CONCLUSION
CONCLUSION: We hope that this paper has enabled you to understand a feature of Objectivity/DB that is one of its greatest strengths. What may appear initially as bump in the smooth road is really a stepping stone that enables the software engineer to solve problems more elegantly. We have shown through examples that combining traditional thinking and design methodology with Objectivity’s container architecture results in powerful and unique solutions that you may not have realized were possible. Furthermore, with the flexibility offered only by Objectivity/DB in the aspect of locking granularity versus throughput, you can customize your application in ways impossible with other ODBMs. By taking advantage of the container architecture, high throughput, storage flexibility, security and scalability are much more easily obtained when compared with other architectures.
APPENDIX: Container Pools Pattern Implementation
This section gives a sample implementation of the Container Pools Pattern
discussed earlier in this white paper.
Object Creation/Deletion Abstraction: The main area where encapsulation is key is in the area of object creation and deletion. The application developer is used to having the new operator to create objects. We will prevent this by making constructors protected.
The first step is to make the constructors for your persistent-capable classes protected to prevent the application developer from using them directly. Next, you write static create methods for each of these classes which create objects and return handles to them.
Example:
class Data_node : public Graph_node {
public:
static ooHandle(Data_node)& create(ooHandle(Data_node)&
inout, Const ooVString& value);
void send_results();
protected:
Data_node(ooVstring s):Graph_node(s) {}
private:
static ContainerPool pool;
};
ooHandle(Data_node)& Data_node:
:create(ooHandle(Data_node)& inout, Const ooVString& value)
{
inout = new (pool.pickOne(false)) Data_node(value);
return inout;
}
In the example above, the application developer would call the create method and get back an ooHandle to the new persistent object. Note that the create method as implemented above delegates the responsibility of the physical placement of the object to the pool object which is of type ContainerPool. This object’s sole function is to return a useful container whenever its method pickOne() is called.
The advantage of doing abstraction of the creation and deletion of these persistent objects give you three advantages:
- No need to use containers by the application developer
- To change the way an object is created/destroyed, you only need to modify the create or destroy method
- It is easy to search for code where you are creating or destroying certain objects by searching for classname::create or classname::destroy
A ContainerPool Class
The pool object above is of the ContainerPool class which we will now discuss. This class is available for download from the Objectivity InfoCenter, and can be used as-is, or adapted to suit your own needs. This class is general-purpose enough to permit distribution of objects across multiple hosts, directories and databases. There is a simpler facility for managing pools of containers in a single database, which is part of the d_session class, which is also available on the InfoCenter.
This particular ContainerPool class can be persistent (embedded in another persistent-capable class) or transient.

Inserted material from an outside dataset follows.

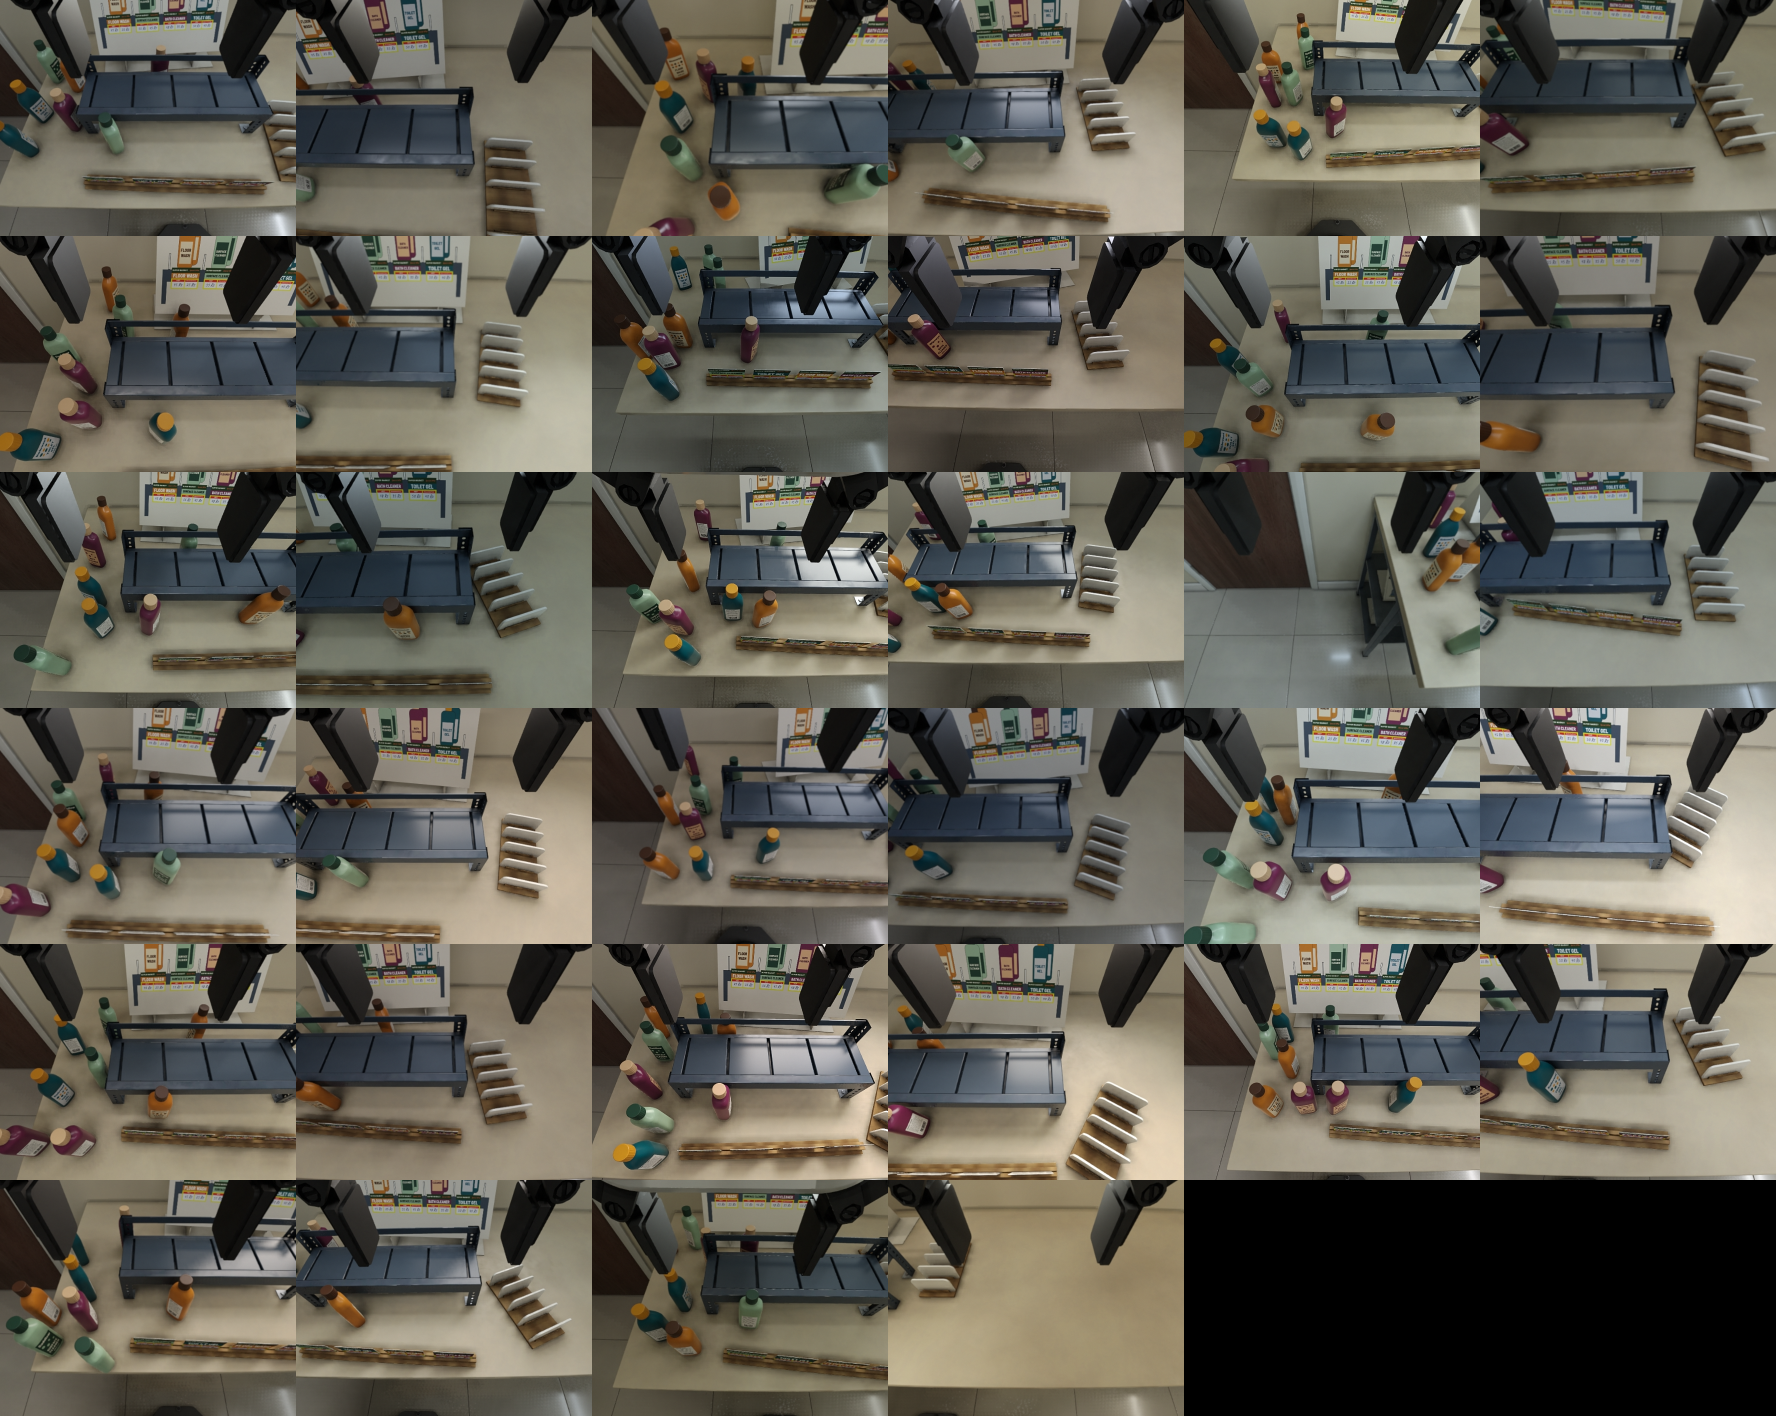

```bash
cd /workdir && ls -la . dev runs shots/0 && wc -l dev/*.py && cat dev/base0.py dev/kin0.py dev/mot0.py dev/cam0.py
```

Note that all containers themselves are persistent but the pool object itself can be persistent or transient. A persistent container pool does not have to be reinitialized each time a new process needs it and can be shared among multiple clients. However, if it maintains state information such as how many times a container has been requested from it, or which is the next container to be used, there could be lock contention because you need an update lock on the container pool each time you call member functions which change the state information. If multiple container pools exist which effectively “share” the same real pool of containers, this is perhaps preferable to having to share the single ContainerPool object.
Each ContainerPool instance holds onto an ooVArray(ooRef(ooContObj)) and each call to pickOne() returns an ooRef to one of the container in this array. The actual rules to determine which container is returned can depend on your own pickOne() implementation. For a more intelligent distribution mechanism, you can subclass ContainerPool and add more pickOne() methods which take different kinds of arguments including objects for clustering hints to the ContainerPool.
The ContainerPool class must be initialized once during its lifetime with the init() member function. This member function takes three forms.
- A reference to an existing container which causes pickOne() to return the same container for all subsequent calls. This is useful for simple single-user benchmarks.
- A name, number of databases and number of containers per database so that init() can create them.
- A dbspec object, where you must pass an object that implements
the following interface:
class Dbspec {
public:
virtual int numDBs() const = 0;
virtual const char* host(int I) const = 0;
virtual const char* path(int I) const = 0;
virtual const char* sysname(int I) const = 0;
};
As long as your derived class supports this interface and returns valid hostnames, pathnames and so on, you can implement the class in any number of ways. Using this form of init allows objects to be distributed across multiple hosts, as well as multiple databases. To change the distribution scheme, you only need to modify your own Dbspec-derived class.